Looking longer term, there is a real need in the care sector for a concerted push to use more renewable and sustainable energy solutions. With the current high energy costs showing no sign of abating, some of the most common renewable plant and machinery solutions have significantly reduced payback periods for the initial expenditure of installing them compared to traditional methods.

The design answer

This push towards more energy-efficient approaches to building fabric is reflected in some of the changes in design we’re seeing from our work in both the public and private sectors. Heating solutions are now leaning more towards the use of air-source heat pumps, and incorporating systems powered by solar PV, rather than traditional gas central heating.

At Stepnell, we have committed to supporting projects early on with the right energy-efficient design and installation solutions through ‘Step Energy’. This is an in-house offering providing commercially-sound, bespoke energy-saving and carbon-reduction strategies throughout the lifecycle of projects.

As well as carefully factoring in low-carbon heating solutions, material choices are key in this equation – whether that’s getting the right amount of glass to provide natural light without leaking heat, or looking at more sustainable material solutions for buildings such as the timber and zinc Stepnell used at The Forge (pictured) – a residential care home for children in Warwickshire.

Functionality is naturally the priority when it comes to health and care facilities, but it’s important to remember that they need to be living spaces that inspire residents and staff alike.

A better way

The priority for construction partners needs to be on ensuring not just that the right technologies are being offered to suit client requirements, but that they are installed, commissioned and monitored to make sure they are continuing to perform.

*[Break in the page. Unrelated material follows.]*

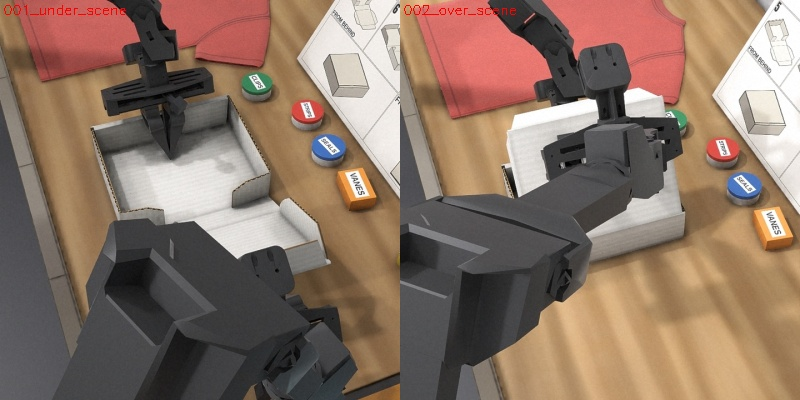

In fact, the public sector is in a prime position to be the client of best practice and, with the right engagement and support, can debunk the ‘lowest price wins’ mindset, which doesn’t factor in the longer-term savings associated with creating schemes that consider the embodied carbon of a building long after the initial build.

The ultimate key to doing this effectively is understanding the whole scheme and how each element aligns with the other – something that can only truly be achieved by engaging early and working with suppliers that have a true understanding of energy usage.